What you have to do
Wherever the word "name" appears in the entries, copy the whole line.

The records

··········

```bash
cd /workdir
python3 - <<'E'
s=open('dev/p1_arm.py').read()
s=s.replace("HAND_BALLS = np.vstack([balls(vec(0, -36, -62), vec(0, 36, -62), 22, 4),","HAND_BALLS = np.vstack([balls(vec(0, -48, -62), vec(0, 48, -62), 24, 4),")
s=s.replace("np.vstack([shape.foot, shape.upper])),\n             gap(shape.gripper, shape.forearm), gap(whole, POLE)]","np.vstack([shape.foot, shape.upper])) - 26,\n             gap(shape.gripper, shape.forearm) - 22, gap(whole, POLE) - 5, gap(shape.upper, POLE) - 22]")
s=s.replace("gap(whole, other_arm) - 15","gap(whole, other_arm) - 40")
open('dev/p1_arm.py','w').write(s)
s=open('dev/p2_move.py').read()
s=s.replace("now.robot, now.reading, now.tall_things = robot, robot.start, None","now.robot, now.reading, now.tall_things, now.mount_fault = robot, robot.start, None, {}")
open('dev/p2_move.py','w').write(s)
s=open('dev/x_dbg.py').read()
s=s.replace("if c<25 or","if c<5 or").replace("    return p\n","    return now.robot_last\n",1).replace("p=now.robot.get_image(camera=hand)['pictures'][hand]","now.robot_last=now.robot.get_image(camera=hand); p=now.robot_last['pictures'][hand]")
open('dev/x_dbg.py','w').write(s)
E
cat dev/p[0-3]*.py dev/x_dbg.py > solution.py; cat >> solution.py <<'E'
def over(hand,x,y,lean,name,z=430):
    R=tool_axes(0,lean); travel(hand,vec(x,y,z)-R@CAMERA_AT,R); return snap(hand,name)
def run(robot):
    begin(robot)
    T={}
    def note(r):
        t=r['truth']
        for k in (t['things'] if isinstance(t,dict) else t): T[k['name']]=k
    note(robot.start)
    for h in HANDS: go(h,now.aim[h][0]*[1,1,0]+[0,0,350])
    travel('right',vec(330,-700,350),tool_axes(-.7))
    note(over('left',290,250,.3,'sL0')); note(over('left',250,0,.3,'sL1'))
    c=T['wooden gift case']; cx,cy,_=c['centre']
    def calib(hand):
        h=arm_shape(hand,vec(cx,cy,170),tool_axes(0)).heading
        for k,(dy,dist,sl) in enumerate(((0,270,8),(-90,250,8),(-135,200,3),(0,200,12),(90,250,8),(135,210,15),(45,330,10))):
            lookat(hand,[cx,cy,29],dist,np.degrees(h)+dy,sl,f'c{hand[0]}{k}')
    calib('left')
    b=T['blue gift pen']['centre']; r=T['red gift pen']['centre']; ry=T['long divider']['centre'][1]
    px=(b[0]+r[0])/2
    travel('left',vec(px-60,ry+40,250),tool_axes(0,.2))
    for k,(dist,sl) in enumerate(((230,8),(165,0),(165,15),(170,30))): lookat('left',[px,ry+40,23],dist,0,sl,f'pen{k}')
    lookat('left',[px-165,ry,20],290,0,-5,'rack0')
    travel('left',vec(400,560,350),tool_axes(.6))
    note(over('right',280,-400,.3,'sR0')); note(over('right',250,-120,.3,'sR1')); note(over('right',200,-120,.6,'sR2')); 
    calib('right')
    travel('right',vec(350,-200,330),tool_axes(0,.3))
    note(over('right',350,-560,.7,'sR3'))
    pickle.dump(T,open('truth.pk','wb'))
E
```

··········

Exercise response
def over(hand,x,y,lean,name,z=430):
    R=tool_axes(0,lean); travel(hand,vec(x,y,z)-R@CAMERA_AT,R); return snap(hand,name)
        for k in (t['things'] if isinstance(t,dict) else t): T[k['name']]=k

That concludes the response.